Pour la majorité des étudiants, il est difficile de concevoir d'étudier sans passer d'examen et sans obtenir de papier. C'est pourtant ce que font les auditeurs. L'Uniscope s'est penché sur les motivations de ces étudiants qui ont choisi d'apprendre sans compétition.

Pour bénéficier du statut d'auditeur, il suffit de s'inscrire avant le début des cours et de payer bien évidemment 150 francs par semestre. Mais les personnes au chômage ainsi que les enseignants du secondaire vaudois disposent d'un rabais appréciable puisque la taxe semestrielle est ramenée à 30 francs. Dans ce cas, le statut d'auditeur est compris dans leur formation continue.

Toutefois, l'accès à l'Université est assez restrictif. Les auditeurs n'ont accès ni aux séminaires, ni aux exercices, ni aux travaux pratiques, laboratoires et cliniques. Certaines branches leur sont tout à fait fermées comme la Faculté de médecine, la section de pharmacie et l'Ecole de Français moderne. «Les cours EFM sont conçus pour des petits groupes» explique Jocelyne Schenk. «Si nous acceptions des auditeurs, il est fort probable que nous aurions trop de gens qui préféreraient les cours de l'uni, plus complets et moins chers, à ceux des écoles de la place.» Enfin, leur admission à l'Institut de police scientifique et à la Faculté des sciences est soumise à autorisation de la part de la direction.

«Il faut comprendre que nous ne pouvons admettre des étudiants à cause du secret médical», explique Gisèle Maradan qui est adjointe de faculté en médecine. «En effet, dès la troisième année, les étudiants ont des présentations de cas. C'est pourquoi nous devons refuser les auditeurs, même s'il nous arrive souvent d'avoir des demandes pour un cours spécifique.» Il faut dire aussi que les cours de médecine de première et deuxième années sont trop fréquentés pour pouvoir faire de la place à des auditeurs...

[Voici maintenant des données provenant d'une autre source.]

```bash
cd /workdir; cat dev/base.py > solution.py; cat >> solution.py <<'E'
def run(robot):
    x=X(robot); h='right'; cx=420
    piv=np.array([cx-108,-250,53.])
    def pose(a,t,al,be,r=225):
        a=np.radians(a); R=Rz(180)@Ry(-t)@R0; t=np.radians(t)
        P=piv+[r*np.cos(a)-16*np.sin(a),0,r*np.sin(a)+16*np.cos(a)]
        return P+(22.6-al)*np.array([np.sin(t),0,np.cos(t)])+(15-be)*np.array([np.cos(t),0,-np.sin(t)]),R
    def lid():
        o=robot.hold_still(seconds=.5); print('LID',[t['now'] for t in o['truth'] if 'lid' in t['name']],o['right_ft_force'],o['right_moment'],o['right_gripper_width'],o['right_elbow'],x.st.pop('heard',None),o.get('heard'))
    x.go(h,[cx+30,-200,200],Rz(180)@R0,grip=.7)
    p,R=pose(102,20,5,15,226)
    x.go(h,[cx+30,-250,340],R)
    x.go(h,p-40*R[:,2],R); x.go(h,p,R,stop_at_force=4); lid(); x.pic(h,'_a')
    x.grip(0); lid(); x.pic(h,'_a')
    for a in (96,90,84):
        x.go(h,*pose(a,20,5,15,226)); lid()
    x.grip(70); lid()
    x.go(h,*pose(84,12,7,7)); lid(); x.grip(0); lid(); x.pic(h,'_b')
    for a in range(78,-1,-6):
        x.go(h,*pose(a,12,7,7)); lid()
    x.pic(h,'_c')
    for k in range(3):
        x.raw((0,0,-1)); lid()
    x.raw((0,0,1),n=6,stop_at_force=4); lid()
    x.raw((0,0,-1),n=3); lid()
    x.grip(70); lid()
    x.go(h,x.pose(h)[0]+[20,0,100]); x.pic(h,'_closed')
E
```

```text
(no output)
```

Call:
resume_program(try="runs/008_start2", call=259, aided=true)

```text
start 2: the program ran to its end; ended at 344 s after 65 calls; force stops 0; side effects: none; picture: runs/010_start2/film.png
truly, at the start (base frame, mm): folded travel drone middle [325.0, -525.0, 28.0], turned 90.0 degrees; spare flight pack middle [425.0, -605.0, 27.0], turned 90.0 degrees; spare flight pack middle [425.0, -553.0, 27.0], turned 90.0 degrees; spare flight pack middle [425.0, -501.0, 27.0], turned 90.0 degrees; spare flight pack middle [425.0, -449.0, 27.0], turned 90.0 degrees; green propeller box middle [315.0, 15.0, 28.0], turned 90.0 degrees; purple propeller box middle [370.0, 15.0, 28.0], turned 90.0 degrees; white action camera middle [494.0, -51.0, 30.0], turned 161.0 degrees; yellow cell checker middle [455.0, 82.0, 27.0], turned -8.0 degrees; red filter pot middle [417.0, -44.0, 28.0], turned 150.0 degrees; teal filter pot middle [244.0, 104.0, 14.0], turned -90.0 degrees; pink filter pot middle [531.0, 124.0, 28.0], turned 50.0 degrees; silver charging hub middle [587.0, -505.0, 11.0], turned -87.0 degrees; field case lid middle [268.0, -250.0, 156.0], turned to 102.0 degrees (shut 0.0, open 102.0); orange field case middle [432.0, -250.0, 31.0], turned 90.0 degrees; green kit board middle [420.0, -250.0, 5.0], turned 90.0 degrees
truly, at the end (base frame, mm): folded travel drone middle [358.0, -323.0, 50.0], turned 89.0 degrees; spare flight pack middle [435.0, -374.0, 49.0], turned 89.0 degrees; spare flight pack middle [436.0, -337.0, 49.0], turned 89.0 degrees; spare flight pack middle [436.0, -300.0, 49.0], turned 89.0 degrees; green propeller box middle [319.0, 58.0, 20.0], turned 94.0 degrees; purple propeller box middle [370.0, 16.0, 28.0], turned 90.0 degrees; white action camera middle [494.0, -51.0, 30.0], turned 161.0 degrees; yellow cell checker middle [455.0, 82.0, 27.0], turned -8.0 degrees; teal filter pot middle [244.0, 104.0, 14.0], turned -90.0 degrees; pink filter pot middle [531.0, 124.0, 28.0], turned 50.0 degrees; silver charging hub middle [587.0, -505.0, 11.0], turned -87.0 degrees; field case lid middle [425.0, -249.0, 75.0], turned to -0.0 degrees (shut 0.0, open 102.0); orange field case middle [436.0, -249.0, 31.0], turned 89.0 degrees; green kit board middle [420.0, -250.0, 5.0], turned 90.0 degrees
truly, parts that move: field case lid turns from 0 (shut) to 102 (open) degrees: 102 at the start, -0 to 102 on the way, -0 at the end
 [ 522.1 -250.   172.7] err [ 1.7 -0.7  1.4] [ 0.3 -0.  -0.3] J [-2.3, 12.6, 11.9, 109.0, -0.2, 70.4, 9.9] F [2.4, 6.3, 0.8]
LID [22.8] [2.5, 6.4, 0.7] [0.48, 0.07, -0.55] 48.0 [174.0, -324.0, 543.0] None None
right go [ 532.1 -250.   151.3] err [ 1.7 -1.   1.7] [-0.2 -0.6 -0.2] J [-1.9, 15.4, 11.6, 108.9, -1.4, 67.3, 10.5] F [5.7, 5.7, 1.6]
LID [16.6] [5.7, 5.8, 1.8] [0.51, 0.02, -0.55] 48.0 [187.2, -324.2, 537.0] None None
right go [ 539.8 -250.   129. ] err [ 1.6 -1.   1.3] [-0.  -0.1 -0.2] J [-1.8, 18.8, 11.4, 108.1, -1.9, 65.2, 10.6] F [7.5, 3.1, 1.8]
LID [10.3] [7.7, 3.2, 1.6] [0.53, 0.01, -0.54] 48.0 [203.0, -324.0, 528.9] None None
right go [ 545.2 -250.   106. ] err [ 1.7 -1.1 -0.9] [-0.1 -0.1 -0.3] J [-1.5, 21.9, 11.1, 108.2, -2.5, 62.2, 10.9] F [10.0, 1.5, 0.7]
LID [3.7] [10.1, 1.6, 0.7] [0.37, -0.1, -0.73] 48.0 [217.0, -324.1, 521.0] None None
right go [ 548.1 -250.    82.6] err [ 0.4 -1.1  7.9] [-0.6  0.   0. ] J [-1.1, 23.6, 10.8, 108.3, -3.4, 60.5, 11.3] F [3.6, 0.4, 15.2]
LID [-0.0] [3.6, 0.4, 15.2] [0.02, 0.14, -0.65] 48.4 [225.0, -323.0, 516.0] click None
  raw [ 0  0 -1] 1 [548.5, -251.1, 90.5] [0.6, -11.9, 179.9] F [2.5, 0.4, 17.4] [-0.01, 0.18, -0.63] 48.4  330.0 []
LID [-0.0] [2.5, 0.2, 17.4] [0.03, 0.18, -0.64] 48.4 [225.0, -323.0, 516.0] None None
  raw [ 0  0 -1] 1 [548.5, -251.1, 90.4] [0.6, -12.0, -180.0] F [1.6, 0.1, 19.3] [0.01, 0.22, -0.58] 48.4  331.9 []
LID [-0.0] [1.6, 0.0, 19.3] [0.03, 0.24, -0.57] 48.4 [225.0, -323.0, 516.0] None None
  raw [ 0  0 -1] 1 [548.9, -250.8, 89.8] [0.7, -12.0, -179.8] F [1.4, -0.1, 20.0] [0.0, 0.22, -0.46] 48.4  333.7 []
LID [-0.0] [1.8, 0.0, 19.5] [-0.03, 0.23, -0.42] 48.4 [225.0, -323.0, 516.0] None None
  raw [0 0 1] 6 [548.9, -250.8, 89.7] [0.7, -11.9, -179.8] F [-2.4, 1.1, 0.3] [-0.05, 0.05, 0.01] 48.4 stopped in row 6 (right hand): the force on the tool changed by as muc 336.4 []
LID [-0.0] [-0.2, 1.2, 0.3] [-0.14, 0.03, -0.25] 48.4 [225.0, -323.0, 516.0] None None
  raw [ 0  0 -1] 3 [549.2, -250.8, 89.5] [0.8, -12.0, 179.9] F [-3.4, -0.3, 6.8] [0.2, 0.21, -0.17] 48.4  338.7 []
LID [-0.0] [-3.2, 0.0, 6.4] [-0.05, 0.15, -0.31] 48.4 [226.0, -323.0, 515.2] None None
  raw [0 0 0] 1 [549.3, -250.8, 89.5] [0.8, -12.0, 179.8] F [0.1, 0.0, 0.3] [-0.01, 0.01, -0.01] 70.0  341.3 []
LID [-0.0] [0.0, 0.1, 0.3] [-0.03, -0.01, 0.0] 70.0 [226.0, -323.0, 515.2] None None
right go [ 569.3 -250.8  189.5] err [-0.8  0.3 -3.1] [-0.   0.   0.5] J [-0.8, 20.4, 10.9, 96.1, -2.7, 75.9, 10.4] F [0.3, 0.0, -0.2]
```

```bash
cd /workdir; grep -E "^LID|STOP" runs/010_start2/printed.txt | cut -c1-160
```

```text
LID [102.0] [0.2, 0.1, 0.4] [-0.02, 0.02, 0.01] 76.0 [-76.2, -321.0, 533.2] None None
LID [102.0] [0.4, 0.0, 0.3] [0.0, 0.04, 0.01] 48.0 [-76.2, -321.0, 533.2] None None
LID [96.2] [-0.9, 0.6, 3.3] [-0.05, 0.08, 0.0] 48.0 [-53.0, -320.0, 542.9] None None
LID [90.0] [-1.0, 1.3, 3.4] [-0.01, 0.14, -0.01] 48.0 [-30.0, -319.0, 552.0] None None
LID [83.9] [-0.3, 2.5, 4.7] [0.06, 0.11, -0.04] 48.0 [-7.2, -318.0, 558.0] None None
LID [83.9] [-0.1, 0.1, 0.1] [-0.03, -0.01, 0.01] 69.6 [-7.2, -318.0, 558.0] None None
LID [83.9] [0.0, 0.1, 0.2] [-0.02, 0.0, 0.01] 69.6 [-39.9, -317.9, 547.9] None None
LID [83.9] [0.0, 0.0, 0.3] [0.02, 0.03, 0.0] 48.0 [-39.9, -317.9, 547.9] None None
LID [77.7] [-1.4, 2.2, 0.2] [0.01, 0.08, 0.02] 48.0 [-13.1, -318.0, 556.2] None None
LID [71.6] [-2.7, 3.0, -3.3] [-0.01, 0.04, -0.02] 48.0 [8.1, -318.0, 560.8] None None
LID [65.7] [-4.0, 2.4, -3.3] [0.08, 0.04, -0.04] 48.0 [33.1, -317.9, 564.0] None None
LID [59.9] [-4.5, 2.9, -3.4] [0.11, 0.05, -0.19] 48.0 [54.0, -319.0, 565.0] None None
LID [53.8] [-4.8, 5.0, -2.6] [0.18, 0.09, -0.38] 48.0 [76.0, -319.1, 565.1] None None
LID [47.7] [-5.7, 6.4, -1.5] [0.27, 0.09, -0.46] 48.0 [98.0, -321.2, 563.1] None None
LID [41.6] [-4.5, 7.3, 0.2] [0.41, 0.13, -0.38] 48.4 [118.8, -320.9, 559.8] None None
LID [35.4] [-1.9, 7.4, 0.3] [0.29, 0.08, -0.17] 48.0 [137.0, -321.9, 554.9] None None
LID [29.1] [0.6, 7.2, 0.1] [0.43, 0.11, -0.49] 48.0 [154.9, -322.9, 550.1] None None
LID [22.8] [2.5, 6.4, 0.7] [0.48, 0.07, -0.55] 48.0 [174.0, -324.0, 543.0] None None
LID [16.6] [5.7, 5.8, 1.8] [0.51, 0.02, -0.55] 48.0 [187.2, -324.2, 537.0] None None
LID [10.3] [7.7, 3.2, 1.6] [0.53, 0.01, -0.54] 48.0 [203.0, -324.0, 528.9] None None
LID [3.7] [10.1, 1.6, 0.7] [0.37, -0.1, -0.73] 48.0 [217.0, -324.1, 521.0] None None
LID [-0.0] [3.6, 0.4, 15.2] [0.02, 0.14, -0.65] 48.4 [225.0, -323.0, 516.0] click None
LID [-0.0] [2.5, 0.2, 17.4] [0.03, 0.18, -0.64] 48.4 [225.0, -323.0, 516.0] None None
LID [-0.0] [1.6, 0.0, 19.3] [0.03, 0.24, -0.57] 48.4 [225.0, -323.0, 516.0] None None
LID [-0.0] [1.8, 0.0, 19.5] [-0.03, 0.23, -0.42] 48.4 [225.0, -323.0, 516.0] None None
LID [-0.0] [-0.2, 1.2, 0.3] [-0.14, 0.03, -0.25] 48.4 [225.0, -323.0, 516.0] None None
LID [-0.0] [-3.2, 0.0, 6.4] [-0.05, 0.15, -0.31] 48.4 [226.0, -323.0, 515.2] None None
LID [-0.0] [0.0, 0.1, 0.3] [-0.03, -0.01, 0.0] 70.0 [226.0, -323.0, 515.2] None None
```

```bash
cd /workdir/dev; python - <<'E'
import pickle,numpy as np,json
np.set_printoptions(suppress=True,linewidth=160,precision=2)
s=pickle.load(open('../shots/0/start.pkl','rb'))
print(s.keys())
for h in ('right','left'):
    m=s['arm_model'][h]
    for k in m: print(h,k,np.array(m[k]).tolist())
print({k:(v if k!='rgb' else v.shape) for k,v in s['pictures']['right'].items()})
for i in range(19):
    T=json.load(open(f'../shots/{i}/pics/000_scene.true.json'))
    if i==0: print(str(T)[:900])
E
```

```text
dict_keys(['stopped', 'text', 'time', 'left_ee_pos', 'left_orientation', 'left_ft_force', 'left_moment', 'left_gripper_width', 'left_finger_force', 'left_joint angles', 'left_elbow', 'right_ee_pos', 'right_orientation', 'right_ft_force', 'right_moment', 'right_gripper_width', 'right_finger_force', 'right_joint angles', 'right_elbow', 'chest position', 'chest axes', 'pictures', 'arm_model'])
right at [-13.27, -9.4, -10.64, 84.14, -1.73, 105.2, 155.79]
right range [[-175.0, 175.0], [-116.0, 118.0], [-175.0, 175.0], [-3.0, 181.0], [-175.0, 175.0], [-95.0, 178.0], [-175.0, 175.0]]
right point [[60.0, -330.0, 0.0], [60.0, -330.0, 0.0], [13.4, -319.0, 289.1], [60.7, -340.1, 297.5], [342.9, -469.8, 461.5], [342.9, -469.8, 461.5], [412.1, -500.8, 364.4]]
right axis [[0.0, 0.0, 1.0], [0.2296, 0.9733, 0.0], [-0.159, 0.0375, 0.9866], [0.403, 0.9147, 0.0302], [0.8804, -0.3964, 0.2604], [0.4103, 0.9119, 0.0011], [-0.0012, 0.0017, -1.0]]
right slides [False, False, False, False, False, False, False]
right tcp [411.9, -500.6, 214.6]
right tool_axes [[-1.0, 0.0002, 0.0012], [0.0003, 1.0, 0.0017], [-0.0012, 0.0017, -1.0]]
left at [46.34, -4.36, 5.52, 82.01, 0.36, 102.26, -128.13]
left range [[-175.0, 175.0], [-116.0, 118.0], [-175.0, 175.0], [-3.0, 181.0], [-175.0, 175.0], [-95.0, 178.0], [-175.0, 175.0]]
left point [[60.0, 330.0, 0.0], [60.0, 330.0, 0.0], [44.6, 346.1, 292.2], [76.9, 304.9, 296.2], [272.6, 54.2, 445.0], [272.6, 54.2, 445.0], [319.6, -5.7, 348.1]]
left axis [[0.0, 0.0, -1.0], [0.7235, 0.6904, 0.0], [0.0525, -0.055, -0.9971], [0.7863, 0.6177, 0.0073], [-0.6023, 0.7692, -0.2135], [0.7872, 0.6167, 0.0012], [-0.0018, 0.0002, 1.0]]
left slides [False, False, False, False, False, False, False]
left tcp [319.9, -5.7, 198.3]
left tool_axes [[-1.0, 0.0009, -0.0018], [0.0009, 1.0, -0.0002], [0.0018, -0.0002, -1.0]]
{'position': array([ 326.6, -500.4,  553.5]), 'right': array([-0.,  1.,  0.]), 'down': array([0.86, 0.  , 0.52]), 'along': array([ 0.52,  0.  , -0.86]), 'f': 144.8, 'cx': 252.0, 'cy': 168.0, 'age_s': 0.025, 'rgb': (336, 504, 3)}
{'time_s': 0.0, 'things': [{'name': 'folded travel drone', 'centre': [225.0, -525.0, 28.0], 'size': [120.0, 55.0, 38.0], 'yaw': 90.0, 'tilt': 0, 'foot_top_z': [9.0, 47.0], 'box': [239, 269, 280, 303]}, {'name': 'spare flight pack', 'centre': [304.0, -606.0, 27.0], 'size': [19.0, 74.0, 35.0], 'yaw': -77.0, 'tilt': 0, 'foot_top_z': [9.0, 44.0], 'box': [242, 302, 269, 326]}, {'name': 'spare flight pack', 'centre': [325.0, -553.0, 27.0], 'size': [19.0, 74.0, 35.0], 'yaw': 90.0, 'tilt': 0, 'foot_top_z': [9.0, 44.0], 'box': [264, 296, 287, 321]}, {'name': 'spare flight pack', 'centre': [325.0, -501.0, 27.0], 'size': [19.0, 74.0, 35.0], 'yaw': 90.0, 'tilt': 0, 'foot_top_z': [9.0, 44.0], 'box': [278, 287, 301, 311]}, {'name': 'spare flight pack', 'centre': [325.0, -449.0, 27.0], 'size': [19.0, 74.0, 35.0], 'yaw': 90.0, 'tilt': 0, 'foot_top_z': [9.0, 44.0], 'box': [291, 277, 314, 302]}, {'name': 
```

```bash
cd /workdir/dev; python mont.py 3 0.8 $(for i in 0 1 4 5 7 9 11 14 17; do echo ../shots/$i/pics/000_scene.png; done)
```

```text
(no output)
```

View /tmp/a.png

Pour le semestre d'hiver 1998, l'UNIL a accueilli 105 étudiants-auditeurs qui proviennent en majorité de Suisse (à 90%). On compte toutefois quelques étudiants venus d'Europe (France, Belgique, Italie, Lettonie) mais aussi d'ailleurs (USA, Australie, etc). Une constatation s'impose: la majorité des auditeurs viennent du monde occidental. Le Service des immatriculations ne dispose pas de statistiques sur la durée moyenne des études des auditeurs. «On sait en revanche que certaines personnes sont là depuis dix ans» note Elisabeth Ferrajoli.

En moyenne, les auditeurs sont plus âgés que les étudiants. La benjamine des auditeurs qui se sont inscrits en hiver 1998 a 18 ans. Sur 105 inscrits, 11 sont nés après 1975 et 45 nés avant 1950. Mais ces chiffres sont peut-être trompeurs. «Un jeune peut tout à fait suivre des cours sans s'inscrire. Il y a fort peu de chances pour qu'il se distingue de la masse des étudiants» remarque Jean-Pierre Girardin, adjoint de la Faculté des sciences. On dispose de très peu de statistiques ou d'études sur les auditeurs. Claude Roulin, responsable du Service d'orientation, n'a jamais été confronté à une demande de conseil d'un auditeur. «C'est un groupe qui nous est totalement inconnu.»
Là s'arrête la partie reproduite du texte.